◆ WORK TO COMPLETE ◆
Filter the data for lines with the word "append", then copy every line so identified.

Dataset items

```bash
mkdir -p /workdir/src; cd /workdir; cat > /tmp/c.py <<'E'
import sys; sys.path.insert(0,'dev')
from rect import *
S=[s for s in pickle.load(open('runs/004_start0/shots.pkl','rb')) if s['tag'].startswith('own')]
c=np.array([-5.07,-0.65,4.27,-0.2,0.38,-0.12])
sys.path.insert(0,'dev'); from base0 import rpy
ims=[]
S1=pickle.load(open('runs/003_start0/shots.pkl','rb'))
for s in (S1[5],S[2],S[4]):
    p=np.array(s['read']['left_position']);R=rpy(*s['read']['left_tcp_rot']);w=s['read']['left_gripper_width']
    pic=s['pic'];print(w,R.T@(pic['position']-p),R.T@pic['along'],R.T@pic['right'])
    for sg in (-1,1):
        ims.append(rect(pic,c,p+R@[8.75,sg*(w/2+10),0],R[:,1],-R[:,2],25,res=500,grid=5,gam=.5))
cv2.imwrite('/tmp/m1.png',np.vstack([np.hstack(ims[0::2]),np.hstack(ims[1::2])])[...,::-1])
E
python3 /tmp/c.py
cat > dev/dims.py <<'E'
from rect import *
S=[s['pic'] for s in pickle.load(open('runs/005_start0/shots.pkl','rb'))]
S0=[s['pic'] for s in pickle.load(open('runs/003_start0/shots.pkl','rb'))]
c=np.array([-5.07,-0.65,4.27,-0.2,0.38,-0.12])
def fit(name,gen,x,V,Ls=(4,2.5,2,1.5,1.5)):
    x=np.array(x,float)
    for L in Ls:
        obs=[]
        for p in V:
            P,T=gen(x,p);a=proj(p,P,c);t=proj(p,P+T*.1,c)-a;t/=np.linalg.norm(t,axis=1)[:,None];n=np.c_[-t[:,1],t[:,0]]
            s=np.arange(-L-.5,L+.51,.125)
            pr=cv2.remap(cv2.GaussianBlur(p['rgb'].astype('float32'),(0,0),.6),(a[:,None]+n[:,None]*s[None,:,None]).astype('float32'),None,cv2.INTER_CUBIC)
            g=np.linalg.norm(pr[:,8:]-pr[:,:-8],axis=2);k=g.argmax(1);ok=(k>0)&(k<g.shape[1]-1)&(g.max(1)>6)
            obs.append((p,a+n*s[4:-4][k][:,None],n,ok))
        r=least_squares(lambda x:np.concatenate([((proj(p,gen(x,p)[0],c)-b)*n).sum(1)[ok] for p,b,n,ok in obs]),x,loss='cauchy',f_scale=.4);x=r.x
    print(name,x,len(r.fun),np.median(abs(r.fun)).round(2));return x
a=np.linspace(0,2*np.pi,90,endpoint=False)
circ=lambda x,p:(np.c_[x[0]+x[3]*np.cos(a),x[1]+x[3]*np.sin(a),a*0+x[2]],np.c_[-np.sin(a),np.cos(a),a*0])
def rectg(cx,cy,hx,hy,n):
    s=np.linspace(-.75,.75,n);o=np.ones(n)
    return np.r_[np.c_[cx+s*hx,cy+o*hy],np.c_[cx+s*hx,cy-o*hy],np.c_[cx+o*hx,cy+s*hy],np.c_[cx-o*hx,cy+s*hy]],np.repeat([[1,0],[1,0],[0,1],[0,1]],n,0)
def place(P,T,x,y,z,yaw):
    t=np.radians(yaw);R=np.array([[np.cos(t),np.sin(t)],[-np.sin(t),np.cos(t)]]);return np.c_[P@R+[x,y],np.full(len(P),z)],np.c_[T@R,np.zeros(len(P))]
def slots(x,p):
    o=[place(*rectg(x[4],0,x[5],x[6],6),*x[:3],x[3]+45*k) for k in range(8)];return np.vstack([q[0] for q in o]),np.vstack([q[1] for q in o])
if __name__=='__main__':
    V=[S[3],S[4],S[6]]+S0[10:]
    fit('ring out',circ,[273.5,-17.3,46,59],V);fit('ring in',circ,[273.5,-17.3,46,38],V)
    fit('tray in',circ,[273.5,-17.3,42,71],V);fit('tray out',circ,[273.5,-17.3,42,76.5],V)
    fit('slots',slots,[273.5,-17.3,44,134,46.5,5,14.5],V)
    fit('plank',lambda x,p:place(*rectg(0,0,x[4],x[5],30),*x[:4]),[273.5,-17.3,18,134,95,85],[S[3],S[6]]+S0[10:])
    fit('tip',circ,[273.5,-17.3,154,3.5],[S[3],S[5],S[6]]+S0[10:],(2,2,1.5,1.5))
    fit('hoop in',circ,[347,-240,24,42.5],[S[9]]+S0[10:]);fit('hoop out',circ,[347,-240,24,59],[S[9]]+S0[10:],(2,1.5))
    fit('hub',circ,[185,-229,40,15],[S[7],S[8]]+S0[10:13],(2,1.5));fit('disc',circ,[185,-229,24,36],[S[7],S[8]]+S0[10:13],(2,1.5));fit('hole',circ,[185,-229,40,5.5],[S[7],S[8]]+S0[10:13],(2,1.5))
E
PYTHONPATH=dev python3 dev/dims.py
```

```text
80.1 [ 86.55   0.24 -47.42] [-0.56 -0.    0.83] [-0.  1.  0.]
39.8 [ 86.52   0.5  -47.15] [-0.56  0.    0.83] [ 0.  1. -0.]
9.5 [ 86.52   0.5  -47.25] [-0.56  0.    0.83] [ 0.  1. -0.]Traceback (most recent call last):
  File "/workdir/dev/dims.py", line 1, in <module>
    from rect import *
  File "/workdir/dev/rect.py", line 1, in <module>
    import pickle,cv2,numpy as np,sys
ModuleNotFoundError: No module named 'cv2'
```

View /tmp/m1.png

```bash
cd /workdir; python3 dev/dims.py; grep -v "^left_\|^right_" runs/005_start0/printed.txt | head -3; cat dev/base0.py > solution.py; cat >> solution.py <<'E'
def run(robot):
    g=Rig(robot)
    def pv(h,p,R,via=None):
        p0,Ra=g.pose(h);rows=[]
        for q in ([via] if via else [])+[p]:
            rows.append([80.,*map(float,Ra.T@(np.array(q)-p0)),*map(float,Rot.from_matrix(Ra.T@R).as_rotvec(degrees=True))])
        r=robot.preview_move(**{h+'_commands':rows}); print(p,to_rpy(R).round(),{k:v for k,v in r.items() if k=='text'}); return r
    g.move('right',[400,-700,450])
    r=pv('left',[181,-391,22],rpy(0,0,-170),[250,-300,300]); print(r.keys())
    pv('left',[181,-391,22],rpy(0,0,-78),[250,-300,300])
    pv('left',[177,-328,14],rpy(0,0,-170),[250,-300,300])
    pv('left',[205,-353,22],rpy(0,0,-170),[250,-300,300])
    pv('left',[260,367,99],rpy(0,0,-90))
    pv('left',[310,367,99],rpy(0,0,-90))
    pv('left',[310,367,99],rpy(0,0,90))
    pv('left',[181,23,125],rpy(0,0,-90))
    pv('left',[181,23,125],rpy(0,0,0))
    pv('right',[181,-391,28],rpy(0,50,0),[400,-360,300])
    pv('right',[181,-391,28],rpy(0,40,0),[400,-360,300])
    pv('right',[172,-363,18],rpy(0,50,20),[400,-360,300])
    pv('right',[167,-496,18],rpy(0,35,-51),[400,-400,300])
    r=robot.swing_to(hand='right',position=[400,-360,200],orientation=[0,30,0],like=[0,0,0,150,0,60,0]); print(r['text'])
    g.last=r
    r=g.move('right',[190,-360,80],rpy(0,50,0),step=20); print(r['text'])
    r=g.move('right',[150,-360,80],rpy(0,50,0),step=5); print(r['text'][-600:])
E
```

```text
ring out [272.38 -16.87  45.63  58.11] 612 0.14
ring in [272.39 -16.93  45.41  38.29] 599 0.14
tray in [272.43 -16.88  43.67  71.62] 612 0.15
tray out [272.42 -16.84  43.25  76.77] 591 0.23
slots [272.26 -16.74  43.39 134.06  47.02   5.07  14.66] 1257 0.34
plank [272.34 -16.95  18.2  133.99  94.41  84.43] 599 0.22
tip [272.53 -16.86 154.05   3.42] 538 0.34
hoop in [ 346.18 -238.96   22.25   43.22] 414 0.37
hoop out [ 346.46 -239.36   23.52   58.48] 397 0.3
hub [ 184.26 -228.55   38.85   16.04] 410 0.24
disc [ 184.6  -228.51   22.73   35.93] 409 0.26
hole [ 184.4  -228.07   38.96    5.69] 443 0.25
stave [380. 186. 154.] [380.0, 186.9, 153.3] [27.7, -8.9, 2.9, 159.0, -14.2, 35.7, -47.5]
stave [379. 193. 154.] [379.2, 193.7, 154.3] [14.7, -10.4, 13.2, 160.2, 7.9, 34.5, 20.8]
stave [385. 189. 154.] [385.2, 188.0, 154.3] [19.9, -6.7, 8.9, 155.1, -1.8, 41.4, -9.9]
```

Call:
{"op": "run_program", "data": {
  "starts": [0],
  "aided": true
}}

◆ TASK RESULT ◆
        ims.append(rect(pic,c,p+R@[8.75,sg*(w/2+10),0],R[:,1],-R[:,2],25,res=500,grid=5,gam=.5))
            obs.append((p,a+n*s[4:-4][k][:,None],n,ok))
            rows.append([80.,*map(float,Ra.T@(np.array(q)-p0)),*map(float,Rot.from_matrix(Ra.T@R).as_rotvec(degrees=True))])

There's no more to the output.